The price of carbon has lost almost two-thirds of its value in the past six months, threatening future investments in the energy sector and undermining confidence in the second phase of Europe’s Emissions Trading Scheme (ETS). An EU permit to emit one tonne of CO2 cost 10.15 Euros (8.86 Pounds) at the end of last week, down from 28.50 Euros in mid-2008 and a far cry from forecasts of up to 40 Euros.
The most bearish experts are now predicting that the price could fall as low as 9 Euros as global recession, reduced manufacturing output, and the concomitant reduction in consumption of fossil fuels, feeds through to reduce the need for carbon emissions permits.
The danger is that business plans for infrastructure projects like power stations and wind farms will flounder. In the first phase of the EU ETS, which ran from 2005 to 2008, permits were vastly over-issued, pushing the price of carbon to less than 1 Euro and rendering the mechanism meaningless as a predictable revenue stream. A major price drop in the second phase of the scheme, which runs to 2012, could cause a repeat crisis of confidence by throwing future projections into question. Jeff Chapman, the chief executive of the Carbon Capture and Storage Association, said: “The problem is that investors can’t bank on a future value of carbon. It is impossible to take a project proposal to a bank based on a future price because we have seen the price collapse once before, and it is now doing it again.”
There are now questions about whether government policies might change as the economic climate worsens. Paul Golby, the chief executive of E.ON, said: “There is a confidence issue around whether governments will keep their nerve. The plan was to keep tightening the carbon market to push the price up and encourage low-carbon investment. The question now is whether governments back away from that, and seek to ameliorate the effect of the recession on hard-hit industries by keeping the carbon price low.”
Supporters of the trading scheme interpret the fluctuations of the carbon price in line with wider economic indicators as evidence of a mature and well-functioning market. Henrik Hasselknippe, the director of Carbon Analysis at PointCarbon, said: “What we are seeing now is carbon functioning as a commodity and reacting to the same fundamentals as any other market in the world. It would be much more worrying if carbon stayed high because that would indicate something was wrong.”

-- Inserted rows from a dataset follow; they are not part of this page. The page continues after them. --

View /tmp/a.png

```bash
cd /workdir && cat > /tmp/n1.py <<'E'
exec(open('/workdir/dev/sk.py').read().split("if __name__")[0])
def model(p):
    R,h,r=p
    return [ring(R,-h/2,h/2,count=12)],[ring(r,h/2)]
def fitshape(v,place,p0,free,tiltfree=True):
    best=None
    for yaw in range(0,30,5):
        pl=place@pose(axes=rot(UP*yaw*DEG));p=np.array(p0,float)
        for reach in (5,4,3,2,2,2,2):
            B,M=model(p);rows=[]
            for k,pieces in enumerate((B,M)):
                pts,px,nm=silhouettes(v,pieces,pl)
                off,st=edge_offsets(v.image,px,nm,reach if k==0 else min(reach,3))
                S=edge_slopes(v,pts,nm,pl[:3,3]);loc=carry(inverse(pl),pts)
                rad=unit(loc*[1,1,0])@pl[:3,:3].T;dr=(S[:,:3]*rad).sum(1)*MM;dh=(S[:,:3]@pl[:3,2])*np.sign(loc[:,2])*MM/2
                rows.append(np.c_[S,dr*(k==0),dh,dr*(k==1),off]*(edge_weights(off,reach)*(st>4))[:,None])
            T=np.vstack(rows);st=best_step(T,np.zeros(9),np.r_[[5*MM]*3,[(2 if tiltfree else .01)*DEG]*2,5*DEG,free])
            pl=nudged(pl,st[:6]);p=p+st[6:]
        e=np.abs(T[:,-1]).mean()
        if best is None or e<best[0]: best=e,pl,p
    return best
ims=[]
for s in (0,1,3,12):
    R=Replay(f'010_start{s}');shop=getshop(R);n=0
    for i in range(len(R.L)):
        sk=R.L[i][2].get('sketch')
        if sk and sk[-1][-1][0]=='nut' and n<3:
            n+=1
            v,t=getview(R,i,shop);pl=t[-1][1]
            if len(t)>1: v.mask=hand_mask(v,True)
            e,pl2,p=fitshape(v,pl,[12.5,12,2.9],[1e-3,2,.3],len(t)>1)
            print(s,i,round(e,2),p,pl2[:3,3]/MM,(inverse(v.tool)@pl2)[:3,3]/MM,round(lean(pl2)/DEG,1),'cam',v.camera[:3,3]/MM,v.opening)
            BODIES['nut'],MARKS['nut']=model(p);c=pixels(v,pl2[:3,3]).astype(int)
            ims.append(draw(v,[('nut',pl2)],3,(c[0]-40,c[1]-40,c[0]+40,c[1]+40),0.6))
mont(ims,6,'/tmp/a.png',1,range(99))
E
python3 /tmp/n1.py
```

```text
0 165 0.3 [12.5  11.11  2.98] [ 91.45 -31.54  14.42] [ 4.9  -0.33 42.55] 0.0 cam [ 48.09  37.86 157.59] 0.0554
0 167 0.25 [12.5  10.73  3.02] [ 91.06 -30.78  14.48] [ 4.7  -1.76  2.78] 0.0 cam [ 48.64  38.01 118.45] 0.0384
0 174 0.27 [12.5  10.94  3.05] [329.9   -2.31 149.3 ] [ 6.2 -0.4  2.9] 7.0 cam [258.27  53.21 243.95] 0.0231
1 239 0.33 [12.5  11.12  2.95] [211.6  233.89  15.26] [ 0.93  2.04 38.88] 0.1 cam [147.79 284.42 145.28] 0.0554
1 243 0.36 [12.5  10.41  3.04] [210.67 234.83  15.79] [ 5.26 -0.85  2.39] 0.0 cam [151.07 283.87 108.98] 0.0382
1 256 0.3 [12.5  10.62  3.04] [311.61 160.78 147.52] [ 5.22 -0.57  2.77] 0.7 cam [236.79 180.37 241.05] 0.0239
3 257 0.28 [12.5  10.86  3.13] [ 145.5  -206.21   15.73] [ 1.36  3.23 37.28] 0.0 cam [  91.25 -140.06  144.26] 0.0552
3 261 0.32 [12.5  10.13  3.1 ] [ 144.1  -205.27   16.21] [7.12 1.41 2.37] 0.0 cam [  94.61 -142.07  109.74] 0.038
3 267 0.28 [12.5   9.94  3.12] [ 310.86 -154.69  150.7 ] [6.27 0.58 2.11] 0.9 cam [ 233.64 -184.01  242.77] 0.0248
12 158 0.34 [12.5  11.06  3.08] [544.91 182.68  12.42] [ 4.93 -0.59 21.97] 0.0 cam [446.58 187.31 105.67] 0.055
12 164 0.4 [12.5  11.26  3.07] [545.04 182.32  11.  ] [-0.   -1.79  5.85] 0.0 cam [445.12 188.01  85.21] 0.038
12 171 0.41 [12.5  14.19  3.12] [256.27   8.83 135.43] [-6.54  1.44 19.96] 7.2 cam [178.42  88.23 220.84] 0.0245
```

But the low price is already having a tangible effect. Under the Kyoto Protocol’s Clean Development Mechanism (CDM), industrialised countries can invest in overseas low-carbon projects as a cheaper alternative to pursuing such schemes at home. But with EU carbon prices coming down to within an ace of costs in China or India, the differential is no longer enough justification. “At the moment, people are holding off investing in these projects because profitability is dwindling with lower emissions prices,” Mr Hasselknippe said. “Saving just one extra euro isn’t enough to make people go to China.”
Despite the gloom in the rest of the economy, carbon trading has flourished since the start of phase two of the EU ETS last January, under which fewer permits were issued, and a proportion will be auctioned for the first time. Last year was a bumper year for the European Climate Exchange (ECX). Some 2.8bn tonnes of emissions were traded, a massive 170 per cent rise on 2007. Patrick Birley, the ECX chief executive, said: “The exchange had a fantastic year, although it was hard to walk around the City feeling good about our volumes when so many of our friends were being clubbed.”